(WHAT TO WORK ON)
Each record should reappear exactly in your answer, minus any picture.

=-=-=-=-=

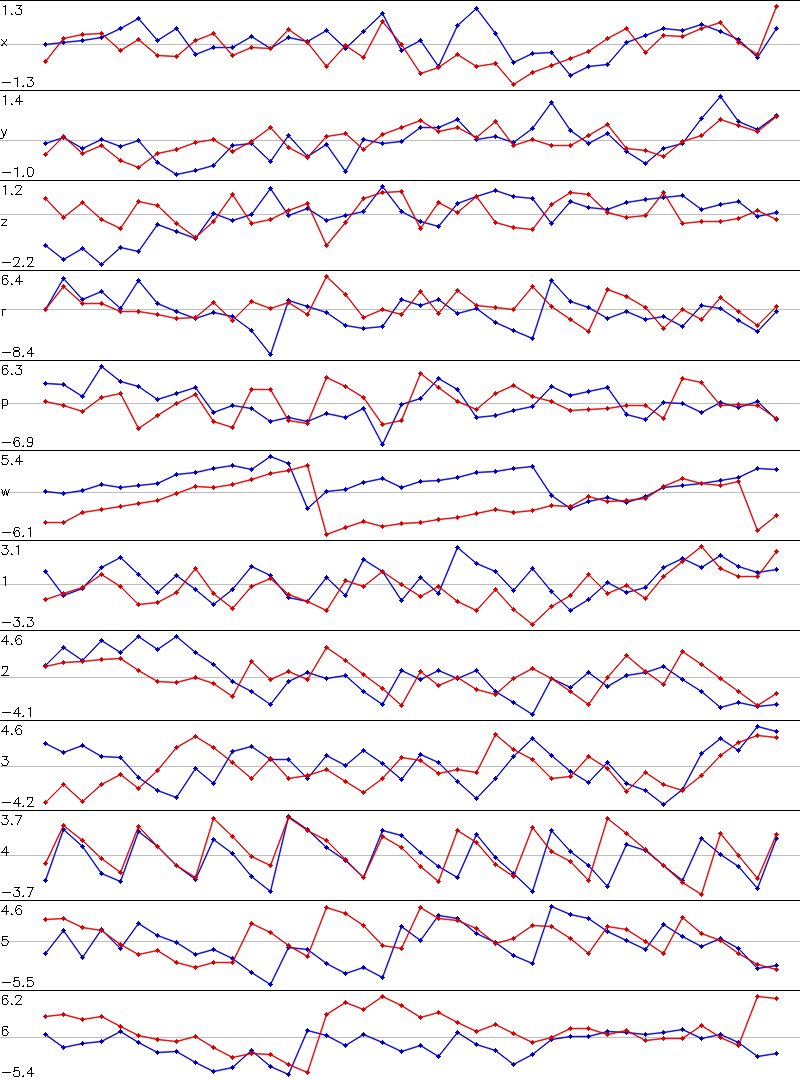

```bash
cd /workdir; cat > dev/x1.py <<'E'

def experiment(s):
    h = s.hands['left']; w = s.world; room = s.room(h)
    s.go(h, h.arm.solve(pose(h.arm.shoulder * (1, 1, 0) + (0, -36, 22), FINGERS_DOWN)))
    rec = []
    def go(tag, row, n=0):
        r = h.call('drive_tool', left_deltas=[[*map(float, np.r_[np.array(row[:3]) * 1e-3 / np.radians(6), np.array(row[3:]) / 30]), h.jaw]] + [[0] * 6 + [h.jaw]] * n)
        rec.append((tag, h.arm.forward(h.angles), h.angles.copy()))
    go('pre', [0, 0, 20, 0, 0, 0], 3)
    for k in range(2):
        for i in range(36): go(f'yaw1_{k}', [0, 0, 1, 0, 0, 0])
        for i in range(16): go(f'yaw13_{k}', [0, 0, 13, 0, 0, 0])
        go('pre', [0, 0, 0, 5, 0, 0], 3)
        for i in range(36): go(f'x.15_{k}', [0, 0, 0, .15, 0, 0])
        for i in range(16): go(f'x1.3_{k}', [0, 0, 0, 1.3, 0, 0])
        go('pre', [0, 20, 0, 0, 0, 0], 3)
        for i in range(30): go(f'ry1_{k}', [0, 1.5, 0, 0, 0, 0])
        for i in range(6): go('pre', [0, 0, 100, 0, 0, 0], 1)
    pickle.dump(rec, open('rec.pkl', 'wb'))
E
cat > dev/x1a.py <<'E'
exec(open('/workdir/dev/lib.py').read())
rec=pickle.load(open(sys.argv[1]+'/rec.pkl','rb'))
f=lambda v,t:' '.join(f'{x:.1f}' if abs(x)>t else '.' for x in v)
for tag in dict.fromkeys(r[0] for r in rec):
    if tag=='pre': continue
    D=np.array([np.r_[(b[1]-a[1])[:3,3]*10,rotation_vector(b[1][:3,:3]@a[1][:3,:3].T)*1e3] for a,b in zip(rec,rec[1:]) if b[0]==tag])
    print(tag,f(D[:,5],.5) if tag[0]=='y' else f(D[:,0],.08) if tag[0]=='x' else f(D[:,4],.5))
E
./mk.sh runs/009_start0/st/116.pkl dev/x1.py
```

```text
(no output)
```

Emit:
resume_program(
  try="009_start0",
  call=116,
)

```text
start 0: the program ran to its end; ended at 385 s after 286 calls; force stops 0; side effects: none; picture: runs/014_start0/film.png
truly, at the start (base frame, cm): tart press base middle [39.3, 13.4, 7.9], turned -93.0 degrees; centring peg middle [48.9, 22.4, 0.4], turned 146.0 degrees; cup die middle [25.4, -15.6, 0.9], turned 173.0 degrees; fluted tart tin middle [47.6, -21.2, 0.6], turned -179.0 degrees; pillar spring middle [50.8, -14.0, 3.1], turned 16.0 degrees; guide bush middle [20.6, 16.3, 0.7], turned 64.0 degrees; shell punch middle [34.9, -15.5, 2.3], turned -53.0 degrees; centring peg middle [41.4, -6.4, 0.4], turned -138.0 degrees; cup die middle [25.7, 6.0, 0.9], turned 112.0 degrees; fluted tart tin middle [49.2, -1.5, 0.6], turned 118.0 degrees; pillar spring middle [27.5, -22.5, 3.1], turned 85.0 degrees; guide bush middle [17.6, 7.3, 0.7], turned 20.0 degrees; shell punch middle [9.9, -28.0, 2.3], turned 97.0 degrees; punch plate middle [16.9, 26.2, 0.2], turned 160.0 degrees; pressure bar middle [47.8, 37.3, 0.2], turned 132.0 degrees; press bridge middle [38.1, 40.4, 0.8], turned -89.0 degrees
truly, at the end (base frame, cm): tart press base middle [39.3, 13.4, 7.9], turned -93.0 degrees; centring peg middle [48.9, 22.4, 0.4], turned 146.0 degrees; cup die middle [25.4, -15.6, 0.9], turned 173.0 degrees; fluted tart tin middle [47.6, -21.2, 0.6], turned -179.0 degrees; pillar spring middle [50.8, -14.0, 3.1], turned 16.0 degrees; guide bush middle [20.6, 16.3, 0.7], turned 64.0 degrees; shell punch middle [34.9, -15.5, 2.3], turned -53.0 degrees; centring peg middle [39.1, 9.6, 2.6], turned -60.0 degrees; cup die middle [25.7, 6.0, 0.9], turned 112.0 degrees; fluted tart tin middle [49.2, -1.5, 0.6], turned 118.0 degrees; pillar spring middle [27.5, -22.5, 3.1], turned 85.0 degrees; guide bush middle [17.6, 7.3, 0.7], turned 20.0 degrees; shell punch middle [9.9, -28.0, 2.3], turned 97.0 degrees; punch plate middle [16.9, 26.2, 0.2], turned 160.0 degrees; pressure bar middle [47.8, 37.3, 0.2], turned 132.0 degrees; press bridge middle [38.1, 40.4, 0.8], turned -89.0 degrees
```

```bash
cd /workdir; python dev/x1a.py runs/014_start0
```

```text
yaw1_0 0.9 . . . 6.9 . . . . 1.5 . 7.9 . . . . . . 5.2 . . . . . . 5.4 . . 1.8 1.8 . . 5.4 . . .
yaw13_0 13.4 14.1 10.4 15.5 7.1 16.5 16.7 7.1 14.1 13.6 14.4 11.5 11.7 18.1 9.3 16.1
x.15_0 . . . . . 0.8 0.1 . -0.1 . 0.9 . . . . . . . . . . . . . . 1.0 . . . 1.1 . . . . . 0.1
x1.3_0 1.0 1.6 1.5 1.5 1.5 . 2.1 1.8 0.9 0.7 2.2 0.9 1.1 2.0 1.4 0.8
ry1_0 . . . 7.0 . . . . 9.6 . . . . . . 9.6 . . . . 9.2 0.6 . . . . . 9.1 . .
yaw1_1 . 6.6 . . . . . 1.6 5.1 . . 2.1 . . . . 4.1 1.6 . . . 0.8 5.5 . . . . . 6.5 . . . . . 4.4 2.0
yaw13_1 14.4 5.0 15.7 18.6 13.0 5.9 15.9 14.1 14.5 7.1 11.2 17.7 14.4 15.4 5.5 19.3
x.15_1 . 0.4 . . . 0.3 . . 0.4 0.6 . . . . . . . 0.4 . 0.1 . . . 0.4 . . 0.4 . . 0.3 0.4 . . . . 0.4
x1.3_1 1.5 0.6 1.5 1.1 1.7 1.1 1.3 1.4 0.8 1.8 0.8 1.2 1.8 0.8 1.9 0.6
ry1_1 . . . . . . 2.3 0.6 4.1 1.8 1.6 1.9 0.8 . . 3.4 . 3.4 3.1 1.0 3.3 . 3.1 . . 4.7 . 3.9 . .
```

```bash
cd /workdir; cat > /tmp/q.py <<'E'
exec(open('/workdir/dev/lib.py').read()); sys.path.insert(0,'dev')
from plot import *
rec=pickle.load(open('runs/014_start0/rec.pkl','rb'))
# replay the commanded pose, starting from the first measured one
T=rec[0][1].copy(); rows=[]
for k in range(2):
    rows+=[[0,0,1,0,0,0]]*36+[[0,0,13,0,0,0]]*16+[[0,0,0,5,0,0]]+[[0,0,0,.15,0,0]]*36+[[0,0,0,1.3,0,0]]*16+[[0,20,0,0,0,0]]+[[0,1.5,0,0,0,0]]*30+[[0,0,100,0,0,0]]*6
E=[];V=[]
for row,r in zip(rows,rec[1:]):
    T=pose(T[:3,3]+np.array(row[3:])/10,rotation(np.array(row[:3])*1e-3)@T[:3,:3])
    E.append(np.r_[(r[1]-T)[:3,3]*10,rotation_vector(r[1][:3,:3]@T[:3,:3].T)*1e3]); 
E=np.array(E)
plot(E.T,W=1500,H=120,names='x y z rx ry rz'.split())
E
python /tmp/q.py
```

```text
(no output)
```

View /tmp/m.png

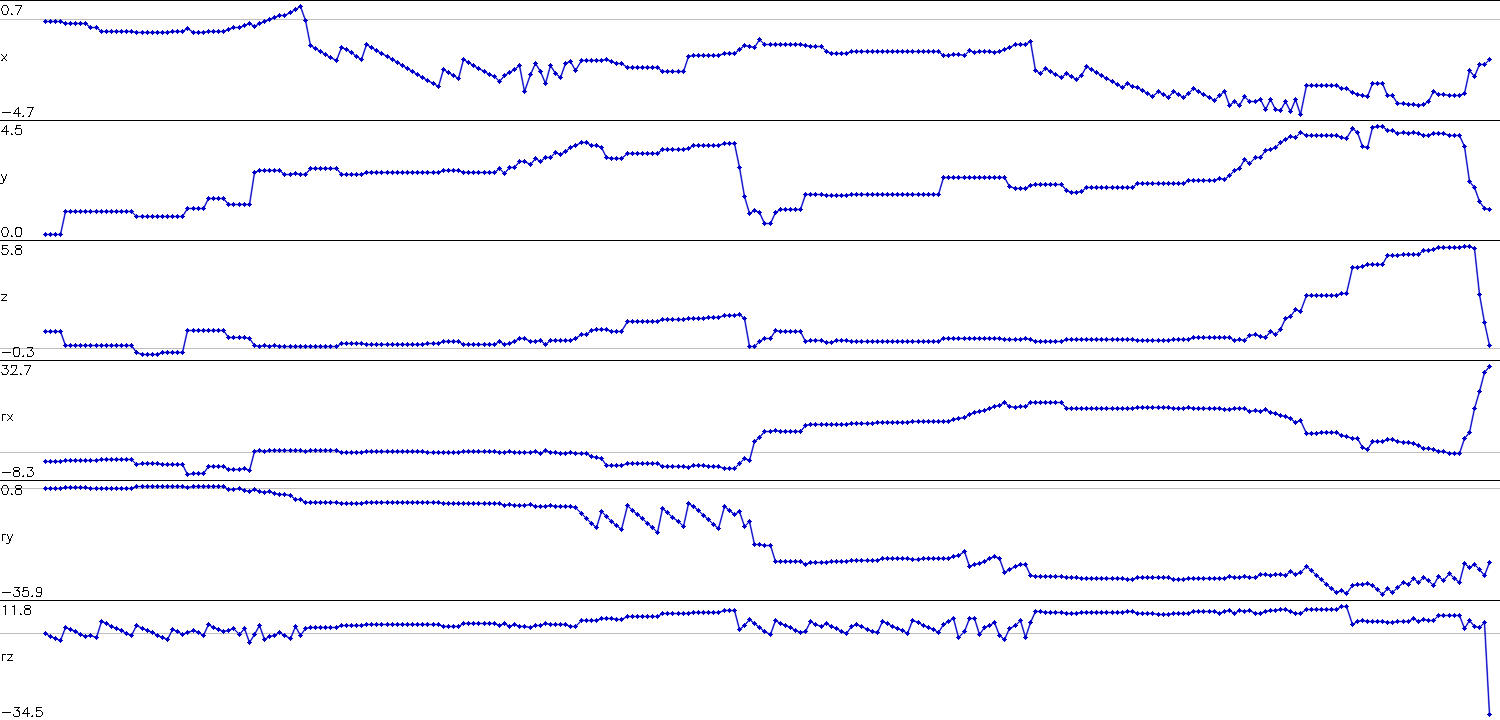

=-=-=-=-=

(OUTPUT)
```bash
cd /workdir; cat > dev/x1.py <<'E'

def experiment(s):
    h = s.hands['left']; w = s.world; room = s.room(h)
    s.go(h, h.arm.solve(pose(h.arm.shoulder * (1, 1, 0) + (0, -36, 22), FINGERS_DOWN)))
    rec = []
    def go(tag, row, n=0):
        r = h.call('drive_tool', left_deltas=[[*map(float, np.r_[np.array(row[:3]) * 1e-3 / np.radians(6), np.array(row[3:]) / 30]), h.jaw]] + [[0] * 6 + [h.jaw]] * n)
        rec.append((tag, h.arm.forward(h.angles), h.angles.copy()))
    go('pre', [0, 0, 20, 0, 0, 0], 3)
    for k in range(2):
        for i in range(36): go(f'yaw1_{k}', [0, 0, 1, 0, 0, 0])
        for i in range(16): go(f'yaw13_{k}', [0, 0, 13, 0, 0, 0])
        go('pre', [0, 0, 0, 5, 0, 0], 3)
        for i in range(36): go(f'x.15_{k}', [0, 0, 0, .15, 0, 0])
        for i in range(16): go(f'x1.3_{k}', [0, 0, 0, 1.3, 0, 0])
        go('pre', [0, 20, 0, 0, 0, 0], 3)
        for i in range(30): go(f'ry1_{k}', [0, 1.5, 0, 0, 0, 0])
        for i in range(6): go('pre', [0, 0, 100, 0, 0, 0], 1)
    pickle.dump(rec, open('rec.pkl', 'wb'))
E
cat > dev/x1a.py <<'E'
exec(open('/workdir/dev/lib.py').read())
rec=pickle.load(open(sys.argv[1]+'/rec.pkl','rb'))
f=lambda v,t:' '.join(f'{x:.1f}' if abs(x)>t else '.' for x in v)
for tag in dict.fromkeys(r[0] for r in rec):
    if tag=='pre': continue
    D=np.array([np.r_[(b[1]-a[1])[:3,3]*10,rotation_vector(b[1][:3,:3]@a[1][:3,:3].T)*1e3] for a,b in zip(rec,rec[1:]) if b[0]==tag])
    print(tag,f(D[:,5],.5) if tag[0]=='y' else f(D[:,0],.08) if tag[0]=='x' else f(D[:,4],.5))
E
./mk.sh runs/009_start0/st/116.pkl dev/x1.py
```

```text
(no output)
```

Emit:
resume_program(
  try="009_start0",
  call=116,
)

```text
start 0: the program ran to its end; ended at 385 s after 286 calls; force stops 0; side effects: none; picture: runs/014_start0/film.png
truly, at the start (base frame, cm): tart press base middle [39.3, 13.4, 7.9], turned -93.0 degrees; centring peg middle [48.9, 22.4, 0.4], turned 146.0 degrees; cup die middle [25.4, -15.6, 0.9], turned 173.0 degrees; fluted tart tin middle [47.6, -21.2, 0.6], turned -179.0 degrees; pillar spring middle [50.8, -14.0, 3.1], turned 16.0 degrees; guide bush middle [20.6, 16.3, 0.7], turned 64.0 degrees; shell punch middle [34.9, -15.5, 2.3], turned -53.0 degrees; centring peg middle [41.4, -6.4, 0.4], turned -138.0 degrees; cup die middle [25.7, 6.0, 0.9], turned 112.0 degrees; fluted tart tin middle [49.2, -1.5, 0.6], turned 118.0 degrees; pillar spring middle [27.5, -22.5, 3.1], turned 85.0 degrees; guide bush middle [17.6, 7.3, 0.7], turned 20.0 degrees; shell punch middle [9.9, -28.0, 2.3], turned 97.0 degrees; punch plate middle [16.9, 26.2, 0.2], turned 160.0 degrees; pressure bar middle [47.8, 37.3, 0.2], turned 132.0 degrees; press bridge middle [38.1, 40.4, 0.8], turned -89.0 degrees
truly, at the end (base frame, cm): tart press base middle [39.3, 13.4, 7.9], turned -93.0 degrees; centring peg middle [48.9, 22.4, 0.4], turned 146.0 degrees; cup die middle [25.4, -15.6, 0.9], turned 173.0 degrees; fluted tart tin middle [47.6, -21.2, 0.6], turned -179.0 degrees; pillar spring middle [50.8, -14.0, 3.1], turned 16.0 degrees; guide bush middle [20.6, 16.3, 0.7], turned 64.0 degrees; shell punch middle [34.9, -15.5, 2.3], turned -53.0 degrees; centring peg middle [39.1, 9.6, 2.6], turned -60.0 degrees; cup die middle [25.7, 6.0, 0.9], turned 112.0 degrees; fluted tart tin middle [49.2, -1.5, 0.6], turned 118.0 degrees; pillar spring middle [27.5, -22.5, 3.1], turned 85.0 degrees; guide bush middle [17.6, 7.3, 0.7], turned 20.0 degrees; shell punch middle [9.9, -28.0, 2.3], turned 97.0 degrees; punch plate middle [16.9, 26.2, 0.2], turned 160.0 degrees; pressure bar middle [47.8, 37.3, 0.2], turned 132.0 degrees; press bridge middle [38.1, 40.4, 0.8], turned -89.0 degrees
```

```bash
cd /workdir; python dev/x1a.py runs/014_start0
```

```text
yaw1_0 0.9 . . . 6.9 . . . . 1.5 . 7.9 . . . . . . 5.2 . . . . . . 5.4 . . 1.8 1.8 . . 5.4 . . .
yaw13_0 13.4 14.1 10.4 15.5 7.1 16.5 16.7 7.1 14.1 13.6 14.4 11.5 11.7 18.1 9.3 16.1
x.15_0 . . . . . 0.8 0.1 . -0.1 . 0.9 . . . . . . . . . . . . . . 1.0 . . . 1.1 . . . . . 0.1
x1.3_0 1.0 1.6 1.5 1.5 1.5 . 2.1 1.8 0.9 0.7 2.2 0.9 1.1 2.0 1.4 0.8
ry1_0 . . . 7.0 . . . . 9.6 . . . . . . 9.6 . . . . 9.2 0.6 . . . . . 9.1 . .
yaw1_1 . 6.6 . . . . . 1.6 5.1 . . 2.1 . . . . 4.1 1.6 . . . 0.8 5.5 . . . . . 6.5 . . . . . 4.4 2.0
yaw13_1 14.4 5.0 15.7 18.6 13.0 5.9 15.9 14.1 14.5 7.1 11.2 17.7 14.4 15.4 5.5 19.3
x.15_1 . 0.4 . . . 0.3 . . 0.4 0.6 . . . . . . . 0.4 . 0.1 . . . 0.4 . . 0.4 . . 0.3 0.4 . . . . 0.4
x1.3_1 1.5 0.6 1.5 1.1 1.7 1.1 1.3 1.4 0.8 1.8 0.8 1.2 1.8 0.8 1.9 0.6
ry1_1 . . . . . . 2.3 0.6 4.1 1.8 1.6 1.9 0.8 . . 3.4 . 3.4 3.1 1.0 3.3 . 3.1 . . 4.7 . 3.9 . .
```

```bash
cd /workdir; cat > /tmp/q.py <<'E'
exec(open('/workdir/dev/lib.py').read()); sys.path.insert(0,'dev')
from plot import *
rec=pickle.load(open('runs/014_start0/rec.pkl','rb'))
# replay the commanded pose, starting from the first measured one
T=rec[0][1].copy(); rows=[]
for k in range(2):
    rows+=[[0,0,1,0,0,0]]*36+[[0,0,13,0,0,0]]*16+[[0,0,0,5,0,0]]+[[0,0,0,.15,0,0]]*36+[[0,0,0,1.3,0,0]]*16+[[0,20,0,0,0,0]]+[[0,1.5,0,0,0,0]]*30+[[0,0,100,0,0,0]]*6
E=[];V=[]
for row,r in zip(rows,rec[1:]):
    T=pose(T[:3,3]+np.array(row[3:])/10,rotation(np.array(row[:3])*1e-3)@T[:3,:3])
    E.append(np.r_[(r[1]-T)[:3,3]*10,rotation_vector(r[1][:3,:3]@T[:3,:3].T)*1e3]); 
E=np.array(E)
plot(E.T,W=1500,H=120,names='x y z rx ry rz'.split())
E
python /tmp/q.py
```

```text
(no output)
```

View /tmp/m.png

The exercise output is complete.